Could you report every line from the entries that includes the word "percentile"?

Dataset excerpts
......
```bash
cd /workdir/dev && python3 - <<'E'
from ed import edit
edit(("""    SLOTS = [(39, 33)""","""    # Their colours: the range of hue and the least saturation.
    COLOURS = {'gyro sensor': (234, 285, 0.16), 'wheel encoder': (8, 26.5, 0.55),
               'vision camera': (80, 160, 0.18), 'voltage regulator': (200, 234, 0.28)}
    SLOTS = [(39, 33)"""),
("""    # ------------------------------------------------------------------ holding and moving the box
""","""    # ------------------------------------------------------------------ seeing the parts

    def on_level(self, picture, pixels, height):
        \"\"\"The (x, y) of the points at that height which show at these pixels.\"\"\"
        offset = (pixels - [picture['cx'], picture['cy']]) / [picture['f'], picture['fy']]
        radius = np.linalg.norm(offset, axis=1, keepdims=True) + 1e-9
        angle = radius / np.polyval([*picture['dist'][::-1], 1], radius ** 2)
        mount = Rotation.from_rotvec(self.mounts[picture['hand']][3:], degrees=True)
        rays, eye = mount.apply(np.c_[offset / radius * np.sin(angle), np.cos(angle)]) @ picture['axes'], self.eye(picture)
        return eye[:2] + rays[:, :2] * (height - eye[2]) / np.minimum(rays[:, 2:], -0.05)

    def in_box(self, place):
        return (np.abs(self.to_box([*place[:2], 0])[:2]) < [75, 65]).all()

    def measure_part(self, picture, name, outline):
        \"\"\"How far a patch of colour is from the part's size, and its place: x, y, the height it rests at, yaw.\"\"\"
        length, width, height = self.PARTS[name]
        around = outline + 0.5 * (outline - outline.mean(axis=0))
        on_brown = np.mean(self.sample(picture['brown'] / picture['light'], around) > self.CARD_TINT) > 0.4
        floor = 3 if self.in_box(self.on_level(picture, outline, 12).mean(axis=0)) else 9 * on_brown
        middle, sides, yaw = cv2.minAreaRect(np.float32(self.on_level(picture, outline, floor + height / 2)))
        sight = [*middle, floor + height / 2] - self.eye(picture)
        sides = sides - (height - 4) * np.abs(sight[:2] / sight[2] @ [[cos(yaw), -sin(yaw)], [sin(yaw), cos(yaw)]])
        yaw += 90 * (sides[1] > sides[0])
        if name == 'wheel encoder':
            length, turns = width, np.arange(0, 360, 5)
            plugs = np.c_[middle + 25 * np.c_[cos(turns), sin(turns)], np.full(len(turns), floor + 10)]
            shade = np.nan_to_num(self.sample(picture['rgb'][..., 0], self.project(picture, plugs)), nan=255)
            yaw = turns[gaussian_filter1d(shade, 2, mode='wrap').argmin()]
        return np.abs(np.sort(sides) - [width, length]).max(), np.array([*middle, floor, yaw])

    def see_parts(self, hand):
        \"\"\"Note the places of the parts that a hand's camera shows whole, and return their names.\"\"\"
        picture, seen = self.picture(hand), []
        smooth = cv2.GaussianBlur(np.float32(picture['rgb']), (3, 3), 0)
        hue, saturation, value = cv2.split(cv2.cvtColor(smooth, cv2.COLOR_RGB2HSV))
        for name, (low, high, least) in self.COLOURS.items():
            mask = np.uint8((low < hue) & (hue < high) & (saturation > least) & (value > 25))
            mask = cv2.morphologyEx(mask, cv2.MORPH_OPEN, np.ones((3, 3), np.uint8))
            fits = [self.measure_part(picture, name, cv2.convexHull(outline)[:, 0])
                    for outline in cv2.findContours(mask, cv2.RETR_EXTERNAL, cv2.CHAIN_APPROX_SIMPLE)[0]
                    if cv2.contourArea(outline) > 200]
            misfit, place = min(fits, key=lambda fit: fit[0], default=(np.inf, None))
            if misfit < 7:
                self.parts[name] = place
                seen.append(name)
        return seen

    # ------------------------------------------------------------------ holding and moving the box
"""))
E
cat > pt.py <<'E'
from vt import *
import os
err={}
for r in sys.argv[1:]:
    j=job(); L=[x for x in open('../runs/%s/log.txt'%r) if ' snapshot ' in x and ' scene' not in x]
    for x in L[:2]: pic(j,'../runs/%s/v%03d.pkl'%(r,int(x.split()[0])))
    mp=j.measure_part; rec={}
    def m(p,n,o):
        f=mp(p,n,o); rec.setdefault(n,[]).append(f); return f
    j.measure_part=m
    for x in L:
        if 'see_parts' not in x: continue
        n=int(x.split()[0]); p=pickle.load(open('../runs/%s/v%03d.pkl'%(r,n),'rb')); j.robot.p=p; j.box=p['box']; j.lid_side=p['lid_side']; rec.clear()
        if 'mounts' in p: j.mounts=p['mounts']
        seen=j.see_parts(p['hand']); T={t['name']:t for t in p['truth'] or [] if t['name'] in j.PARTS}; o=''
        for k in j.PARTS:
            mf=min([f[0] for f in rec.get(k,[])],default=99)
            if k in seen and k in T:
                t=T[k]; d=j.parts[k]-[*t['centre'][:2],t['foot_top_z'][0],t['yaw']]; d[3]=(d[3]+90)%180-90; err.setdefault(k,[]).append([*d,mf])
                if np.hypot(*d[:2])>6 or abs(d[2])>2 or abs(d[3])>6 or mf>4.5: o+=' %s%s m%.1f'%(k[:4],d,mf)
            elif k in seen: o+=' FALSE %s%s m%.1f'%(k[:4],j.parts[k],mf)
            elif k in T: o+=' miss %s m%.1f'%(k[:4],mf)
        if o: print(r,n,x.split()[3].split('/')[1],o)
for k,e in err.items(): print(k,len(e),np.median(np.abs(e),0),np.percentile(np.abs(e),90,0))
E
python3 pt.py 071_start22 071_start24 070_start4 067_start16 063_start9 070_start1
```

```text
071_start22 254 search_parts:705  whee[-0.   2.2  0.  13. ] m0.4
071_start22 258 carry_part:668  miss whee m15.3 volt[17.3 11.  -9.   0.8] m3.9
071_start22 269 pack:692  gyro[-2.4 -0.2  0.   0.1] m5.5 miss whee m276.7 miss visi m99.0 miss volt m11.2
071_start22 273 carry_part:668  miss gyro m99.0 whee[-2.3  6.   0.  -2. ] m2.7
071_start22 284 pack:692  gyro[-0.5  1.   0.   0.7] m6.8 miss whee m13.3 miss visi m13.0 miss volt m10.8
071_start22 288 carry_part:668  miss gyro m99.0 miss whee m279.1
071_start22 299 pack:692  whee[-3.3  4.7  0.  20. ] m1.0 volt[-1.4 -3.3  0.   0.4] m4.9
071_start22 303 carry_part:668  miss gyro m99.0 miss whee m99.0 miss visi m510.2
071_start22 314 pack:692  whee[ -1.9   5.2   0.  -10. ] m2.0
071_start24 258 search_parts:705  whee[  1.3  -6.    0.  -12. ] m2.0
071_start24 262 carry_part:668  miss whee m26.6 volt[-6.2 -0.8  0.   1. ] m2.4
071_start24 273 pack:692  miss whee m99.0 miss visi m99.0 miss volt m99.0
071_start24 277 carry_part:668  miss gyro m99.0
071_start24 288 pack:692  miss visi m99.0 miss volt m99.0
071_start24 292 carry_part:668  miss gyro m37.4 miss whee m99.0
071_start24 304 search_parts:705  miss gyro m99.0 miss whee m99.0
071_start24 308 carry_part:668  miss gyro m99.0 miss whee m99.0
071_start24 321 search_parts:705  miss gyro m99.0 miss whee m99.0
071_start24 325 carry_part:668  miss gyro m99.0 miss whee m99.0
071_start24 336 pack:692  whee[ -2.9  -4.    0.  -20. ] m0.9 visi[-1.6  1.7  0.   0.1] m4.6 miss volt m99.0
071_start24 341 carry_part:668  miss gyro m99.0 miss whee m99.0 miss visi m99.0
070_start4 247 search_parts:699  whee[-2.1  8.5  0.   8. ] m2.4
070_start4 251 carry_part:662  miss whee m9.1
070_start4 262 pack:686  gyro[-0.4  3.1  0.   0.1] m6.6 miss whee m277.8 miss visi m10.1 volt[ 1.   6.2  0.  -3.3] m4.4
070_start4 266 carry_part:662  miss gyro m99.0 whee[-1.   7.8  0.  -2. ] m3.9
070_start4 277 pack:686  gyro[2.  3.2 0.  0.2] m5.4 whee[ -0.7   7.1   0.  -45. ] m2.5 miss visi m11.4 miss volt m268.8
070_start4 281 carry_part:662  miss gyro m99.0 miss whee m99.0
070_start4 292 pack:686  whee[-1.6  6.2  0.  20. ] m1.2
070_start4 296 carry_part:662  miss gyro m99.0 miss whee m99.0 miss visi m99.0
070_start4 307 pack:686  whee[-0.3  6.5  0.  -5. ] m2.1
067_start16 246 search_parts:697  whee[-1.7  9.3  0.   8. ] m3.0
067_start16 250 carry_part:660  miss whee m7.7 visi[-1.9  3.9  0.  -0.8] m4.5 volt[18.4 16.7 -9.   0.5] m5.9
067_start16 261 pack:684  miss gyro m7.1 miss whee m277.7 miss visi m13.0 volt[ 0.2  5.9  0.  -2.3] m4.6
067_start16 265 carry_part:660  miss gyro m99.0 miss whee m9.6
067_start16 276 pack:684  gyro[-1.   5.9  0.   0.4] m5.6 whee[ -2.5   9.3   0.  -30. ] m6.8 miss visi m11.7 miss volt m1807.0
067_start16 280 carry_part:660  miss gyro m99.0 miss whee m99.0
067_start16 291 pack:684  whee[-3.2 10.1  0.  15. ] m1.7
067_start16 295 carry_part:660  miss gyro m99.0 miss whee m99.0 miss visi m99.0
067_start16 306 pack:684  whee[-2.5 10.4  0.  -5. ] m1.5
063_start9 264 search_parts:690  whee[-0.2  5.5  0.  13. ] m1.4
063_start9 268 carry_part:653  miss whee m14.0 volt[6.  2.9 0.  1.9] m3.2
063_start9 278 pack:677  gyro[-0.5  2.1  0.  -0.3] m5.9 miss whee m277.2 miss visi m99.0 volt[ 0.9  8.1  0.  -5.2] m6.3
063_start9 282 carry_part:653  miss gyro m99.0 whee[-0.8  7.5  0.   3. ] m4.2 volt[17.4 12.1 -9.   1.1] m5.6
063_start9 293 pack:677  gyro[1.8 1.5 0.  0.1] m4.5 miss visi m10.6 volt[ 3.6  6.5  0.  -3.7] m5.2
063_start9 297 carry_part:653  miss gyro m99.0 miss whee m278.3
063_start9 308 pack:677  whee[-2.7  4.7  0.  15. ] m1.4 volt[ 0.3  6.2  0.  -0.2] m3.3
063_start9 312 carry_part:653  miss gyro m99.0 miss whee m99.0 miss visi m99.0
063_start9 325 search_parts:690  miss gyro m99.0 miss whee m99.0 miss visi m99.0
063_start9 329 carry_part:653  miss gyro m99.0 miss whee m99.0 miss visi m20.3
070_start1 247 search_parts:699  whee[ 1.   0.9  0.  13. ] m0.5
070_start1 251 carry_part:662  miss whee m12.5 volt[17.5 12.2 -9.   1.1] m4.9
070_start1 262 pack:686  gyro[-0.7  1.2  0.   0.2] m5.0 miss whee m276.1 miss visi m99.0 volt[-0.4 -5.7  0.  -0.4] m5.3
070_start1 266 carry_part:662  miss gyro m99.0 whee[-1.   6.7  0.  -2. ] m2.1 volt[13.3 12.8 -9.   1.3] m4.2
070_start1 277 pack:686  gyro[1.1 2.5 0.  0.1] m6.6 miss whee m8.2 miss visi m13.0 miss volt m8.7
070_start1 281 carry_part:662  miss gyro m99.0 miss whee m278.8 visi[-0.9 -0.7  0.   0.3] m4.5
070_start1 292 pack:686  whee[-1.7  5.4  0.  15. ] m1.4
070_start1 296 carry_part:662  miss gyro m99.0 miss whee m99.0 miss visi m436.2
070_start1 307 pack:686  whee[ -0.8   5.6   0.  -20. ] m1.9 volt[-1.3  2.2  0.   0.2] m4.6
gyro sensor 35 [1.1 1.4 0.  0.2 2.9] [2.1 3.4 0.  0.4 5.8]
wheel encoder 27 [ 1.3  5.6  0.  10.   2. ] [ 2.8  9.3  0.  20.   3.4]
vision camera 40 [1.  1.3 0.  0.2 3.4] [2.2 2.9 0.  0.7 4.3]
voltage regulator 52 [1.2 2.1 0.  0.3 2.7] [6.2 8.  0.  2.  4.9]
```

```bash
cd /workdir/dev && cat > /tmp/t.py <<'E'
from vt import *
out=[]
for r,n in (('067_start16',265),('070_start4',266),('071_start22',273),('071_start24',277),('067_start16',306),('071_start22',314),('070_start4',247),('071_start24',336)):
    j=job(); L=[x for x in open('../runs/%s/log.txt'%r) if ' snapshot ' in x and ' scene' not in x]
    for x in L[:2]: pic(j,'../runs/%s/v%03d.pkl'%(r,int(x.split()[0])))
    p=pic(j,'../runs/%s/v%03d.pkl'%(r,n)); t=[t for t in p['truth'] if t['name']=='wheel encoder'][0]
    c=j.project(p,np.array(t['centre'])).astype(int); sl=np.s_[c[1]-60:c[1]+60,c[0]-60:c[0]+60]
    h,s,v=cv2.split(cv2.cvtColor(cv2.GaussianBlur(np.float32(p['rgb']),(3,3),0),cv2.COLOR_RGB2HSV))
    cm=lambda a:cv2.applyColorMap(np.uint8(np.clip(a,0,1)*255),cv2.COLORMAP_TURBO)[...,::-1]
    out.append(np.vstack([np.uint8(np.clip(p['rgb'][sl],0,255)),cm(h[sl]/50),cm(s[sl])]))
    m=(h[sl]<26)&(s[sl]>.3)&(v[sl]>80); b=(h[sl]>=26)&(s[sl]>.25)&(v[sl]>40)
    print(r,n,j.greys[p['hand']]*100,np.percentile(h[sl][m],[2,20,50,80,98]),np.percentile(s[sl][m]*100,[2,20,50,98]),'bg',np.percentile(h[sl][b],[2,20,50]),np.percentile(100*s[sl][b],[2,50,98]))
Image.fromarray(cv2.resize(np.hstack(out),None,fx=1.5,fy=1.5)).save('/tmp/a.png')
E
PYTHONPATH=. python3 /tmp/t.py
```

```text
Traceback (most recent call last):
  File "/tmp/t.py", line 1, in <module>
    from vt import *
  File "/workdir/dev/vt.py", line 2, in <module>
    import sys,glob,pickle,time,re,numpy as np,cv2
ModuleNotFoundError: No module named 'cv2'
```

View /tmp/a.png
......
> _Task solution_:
for k,e in err.items(): print(k,len(e),np.median(np.abs(e),0),np.percentile(np.abs(e),90,0))
    print(r,n,j.greys[p['hand']]*100,np.percentile(h[sl][m],[2,20,50,80,98]),np.percentile(s[sl][m]*100,[2,20,50,98]),'bg',np.percentile(h[sl][b],[2,20,50]),np.percentile(100*s[sl][b],[2,50,98]))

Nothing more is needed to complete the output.